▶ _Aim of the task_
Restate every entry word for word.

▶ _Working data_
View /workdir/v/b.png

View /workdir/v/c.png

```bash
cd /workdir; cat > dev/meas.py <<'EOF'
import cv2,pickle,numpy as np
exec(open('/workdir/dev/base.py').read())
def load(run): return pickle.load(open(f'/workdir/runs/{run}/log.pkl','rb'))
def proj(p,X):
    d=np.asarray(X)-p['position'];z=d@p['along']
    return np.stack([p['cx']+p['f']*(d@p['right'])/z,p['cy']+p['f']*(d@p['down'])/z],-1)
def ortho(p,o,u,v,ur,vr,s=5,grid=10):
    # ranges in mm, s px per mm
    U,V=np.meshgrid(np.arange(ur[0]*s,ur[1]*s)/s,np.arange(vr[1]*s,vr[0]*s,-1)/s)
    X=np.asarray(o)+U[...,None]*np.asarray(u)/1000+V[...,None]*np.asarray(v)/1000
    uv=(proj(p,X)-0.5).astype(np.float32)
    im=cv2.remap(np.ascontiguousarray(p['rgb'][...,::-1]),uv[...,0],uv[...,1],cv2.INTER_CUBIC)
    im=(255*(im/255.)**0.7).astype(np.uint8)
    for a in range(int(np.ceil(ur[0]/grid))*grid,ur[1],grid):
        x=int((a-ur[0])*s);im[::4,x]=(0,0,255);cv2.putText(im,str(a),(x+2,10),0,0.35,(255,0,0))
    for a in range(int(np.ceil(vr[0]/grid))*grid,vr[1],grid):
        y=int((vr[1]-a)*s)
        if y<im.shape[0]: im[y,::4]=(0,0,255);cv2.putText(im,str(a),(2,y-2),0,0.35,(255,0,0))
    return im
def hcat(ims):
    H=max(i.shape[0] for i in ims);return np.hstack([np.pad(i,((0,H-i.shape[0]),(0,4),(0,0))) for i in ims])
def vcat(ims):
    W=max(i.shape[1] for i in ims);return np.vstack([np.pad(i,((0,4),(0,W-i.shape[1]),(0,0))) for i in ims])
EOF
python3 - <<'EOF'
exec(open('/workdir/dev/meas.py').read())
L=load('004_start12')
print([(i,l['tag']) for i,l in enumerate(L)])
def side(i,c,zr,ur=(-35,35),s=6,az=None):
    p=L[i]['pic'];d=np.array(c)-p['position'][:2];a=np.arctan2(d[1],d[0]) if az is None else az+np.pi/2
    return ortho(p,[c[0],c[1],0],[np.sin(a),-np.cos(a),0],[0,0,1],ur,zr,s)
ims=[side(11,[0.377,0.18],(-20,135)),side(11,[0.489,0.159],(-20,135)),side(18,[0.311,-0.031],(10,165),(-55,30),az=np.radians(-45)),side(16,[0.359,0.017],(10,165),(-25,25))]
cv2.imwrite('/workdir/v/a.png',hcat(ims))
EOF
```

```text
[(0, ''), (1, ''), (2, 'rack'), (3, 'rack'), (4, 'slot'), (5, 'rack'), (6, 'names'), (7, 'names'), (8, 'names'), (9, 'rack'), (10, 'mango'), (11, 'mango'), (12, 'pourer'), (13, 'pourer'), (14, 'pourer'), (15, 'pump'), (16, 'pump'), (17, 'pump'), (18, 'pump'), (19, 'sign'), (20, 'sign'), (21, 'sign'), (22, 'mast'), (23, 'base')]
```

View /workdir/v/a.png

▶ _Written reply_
View /workdir/v/b.png

View /workdir/v/c.png

```bash
cd /workdir; cat > dev/meas.py <<'EOF'
import cv2,pickle,numpy as np
exec(open('/workdir/dev/base.py').read())
def load(run): return pickle.load(open(f'/workdir/runs/{run}/log.pkl','rb'))
def proj(p,X):
    d=np.asarray(X)-p['position'];z=d@p['along']
    return np.stack([p['cx']+p['f']*(d@p['right'])/z,p['cy']+p['f']*(d@p['down'])/z],-1)
def ortho(p,o,u,v,ur,vr,s=5,grid=10):
    # ranges in mm, s px per mm
    U,V=np.meshgrid(np.arange(ur[0]*s,ur[1]*s)/s,np.arange(vr[1]*s,vr[0]*s,-1)/s)
    X=np.asarray(o)+U[...,None]*np.asarray(u)/1000+V[...,None]*np.asarray(v)/1000
    uv=(proj(p,X)-0.5).astype(np.float32)
    im=cv2.remap(np.ascontiguousarray(p['rgb'][...,::-1]),uv[...,0],uv[...,1],cv2.INTER_CUBIC)
    im=(255*(im/255.)**0.7).astype(np.uint8)
    for a in range(int(np.ceil(ur[0]/grid))*grid,ur[1],grid):
        x=int((a-ur[0])*s);im[::4,x]=(0,0,255);cv2.putText(im,str(a),(x+2,10),0,0.35,(255,0,0))
    for a in range(int(np.ceil(vr[0]/grid))*grid,vr[1],grid):
        y=int((vr[1]-a)*s)
        if y<im.shape[0]: im[y,::4]=(0,0,255);cv2.putText(im,str(a),(2,y-2),0,0.35,(255,0,0))
    return im
def hcat(ims):
    H=max(i.shape[0] for i in ims);return np.hstack([np.pad(i,((0,H-i.shape[0]),(0,4),(0,0))) for i in ims])
def vcat(ims):
    W=max(i.shape[1] for i in ims);return np.vstack([np.pad(i,((0,4),(0,W-i.shape[1]),(0,0))) for i in ims])
EOF
python3 - <<'EOF'
exec(open('/workdir/dev/meas.py').read())
L=load('004_start12')
print([(i,l['tag']) for i,l in enumerate(L)])
def side(i,c,zr,ur=(-35,35),s=6,az=None):
    p=L[i]['pic'];d=np.array(c)-p['position'][:2];a=np.arctan2(d[1],d[0]) if az is None else az+np.pi/2
    return ortho(p,[c[0],c[1],0],[np.sin(a),-np.cos(a),0],[0,0,1],ur,zr,s)
ims=[side(11,[0.377,0.18],(-20,135)),side(11,[0.489,0.159],(-20,135)),side(18,[0.311,-0.031],(10,165),(-55,30),az=np.radians(-45)),side(16,[0.359,0.017],(10,165),(-25,25))]
cv2.imwrite('/workdir/v/a.png',hcat(ims))
EOF
```

```text
[(0, ''), (1, ''), (2, 'rack'), (3, 'rack'), (4, 'slot'), (5, 'rack'), (6, 'names'), (7, 'names'), (8, 'names'), (9, 'rack'), (10, 'mango'), (11, 'mango'), (12, 'pourer'), (13, 'pourer'), (14, 'pourer'), (15, 'pump'), (16, 'pump'), (17, 'pump'), (18, 'pump'), (19, 'sign'), (20, 'sign'), (21, 'sign'), (22, 'mast'), (23, 'base')]
```

View /workdir/v/a.png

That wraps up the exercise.